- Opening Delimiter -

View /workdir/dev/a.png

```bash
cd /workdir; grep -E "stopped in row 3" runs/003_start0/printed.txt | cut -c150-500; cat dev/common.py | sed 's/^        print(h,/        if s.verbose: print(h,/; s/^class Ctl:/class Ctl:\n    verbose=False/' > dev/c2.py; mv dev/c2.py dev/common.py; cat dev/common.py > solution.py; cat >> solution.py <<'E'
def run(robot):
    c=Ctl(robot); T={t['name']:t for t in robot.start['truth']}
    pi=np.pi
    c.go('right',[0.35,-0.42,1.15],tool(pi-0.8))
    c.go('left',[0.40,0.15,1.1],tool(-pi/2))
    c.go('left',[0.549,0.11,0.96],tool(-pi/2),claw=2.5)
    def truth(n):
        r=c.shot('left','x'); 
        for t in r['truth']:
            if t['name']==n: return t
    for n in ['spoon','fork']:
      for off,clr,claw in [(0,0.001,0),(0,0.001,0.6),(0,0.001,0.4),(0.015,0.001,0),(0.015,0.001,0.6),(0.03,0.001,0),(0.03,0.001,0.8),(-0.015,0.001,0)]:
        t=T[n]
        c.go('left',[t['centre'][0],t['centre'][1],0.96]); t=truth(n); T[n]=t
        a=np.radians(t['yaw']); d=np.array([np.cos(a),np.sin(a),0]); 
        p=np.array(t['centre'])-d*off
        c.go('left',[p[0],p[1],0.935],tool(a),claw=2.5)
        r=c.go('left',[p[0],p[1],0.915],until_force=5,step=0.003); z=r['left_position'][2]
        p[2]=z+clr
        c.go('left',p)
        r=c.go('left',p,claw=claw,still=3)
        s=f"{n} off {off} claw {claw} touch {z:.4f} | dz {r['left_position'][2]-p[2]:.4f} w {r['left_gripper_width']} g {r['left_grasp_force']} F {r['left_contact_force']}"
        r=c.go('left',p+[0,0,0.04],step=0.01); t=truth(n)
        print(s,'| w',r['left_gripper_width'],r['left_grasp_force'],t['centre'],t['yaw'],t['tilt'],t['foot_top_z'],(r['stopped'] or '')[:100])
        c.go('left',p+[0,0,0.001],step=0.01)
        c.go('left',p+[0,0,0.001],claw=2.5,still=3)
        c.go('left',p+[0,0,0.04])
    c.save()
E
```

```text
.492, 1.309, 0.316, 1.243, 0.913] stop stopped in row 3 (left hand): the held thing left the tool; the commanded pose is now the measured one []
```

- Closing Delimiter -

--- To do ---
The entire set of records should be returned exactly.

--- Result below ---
View /workdir/dev/a.png

```bash
cd /workdir; grep -E "stopped in row 3" runs/003_start0/printed.txt | cut -c150-500; cat dev/common.py | sed 's/^        print(h,/        if s.verbose: print(h,/; s/^class Ctl:/class Ctl:\n    verbose=False/' > dev/c2.py; mv dev/c2.py dev/common.py; cat dev/common.py > solution.py; cat >> solution.py <<'E'
def run(robot):
    c=Ctl(robot); T={t['name']:t for t in robot.start['truth']}
    pi=np.pi
    c.go('right',[0.35,-0.42,1.15],tool(pi-0.8))
    c.go('left',[0.40,0.15,1.1],tool(-pi/2))
    c.go('left',[0.549,0.11,0.96],tool(-pi/2),claw=2.5)
    def truth(n):
        r=c.shot('left','x'); 
        for t in r['truth']:
            if t['name']==n: return t
    for n in ['spoon','fork']:
      for off,clr,claw in [(0,0.001,0),(0,0.001,0.6),(0,0.001,0.4),(0.015,0.001,0),(0.015,0.001,0.6),(0.03,0.001,0),(0.03,0.001,0.8),(-0.015,0.001,0)]:
        t=T[n]
        c.go('left',[t['centre'][0],t['centre'][1],0.96]); t=truth(n); T[n]=t
        a=np.radians(t['yaw']); d=np.array([np.cos(a),np.sin(a),0]); 
        p=np.array(t['centre'])-d*off
        c.go('left',[p[0],p[1],0.935],tool(a),claw=2.5)
        r=c.go('left',[p[0],p[1],0.915],until_force=5,step=0.003); z=r['left_position'][2]
        p[2]=z+clr
        c.go('left',p)
        r=c.go('left',p,claw=claw,still=3)
        s=f"{n} off {off} claw {claw} touch {z:.4f} | dz {r['left_position'][2]-p[2]:.4f} w {r['left_gripper_width']} g {r['left_grasp_force']} F {r['left_contact_force']}"
        r=c.go('left',p+[0,0,0.04],step=0.01); t=truth(n)
        print(s,'| w',r['left_gripper_width'],r['left_grasp_force'],t['centre'],t['yaw'],t['tilt'],t['foot_top_z'],(r['stopped'] or '')[:100])
        c.go('left',p+[0,0,0.001],step=0.01)
        c.go('left',p+[0,0,0.001],claw=2.5,still=3)
        c.go('left',p+[0,0,0.04])
    c.save()
E
```

```text
.492, 1.309, 0.316, 1.243, 0.913] stop stopped in row 3 (left hand): the held thing left the tool; the commanded pose is now the measured one []
```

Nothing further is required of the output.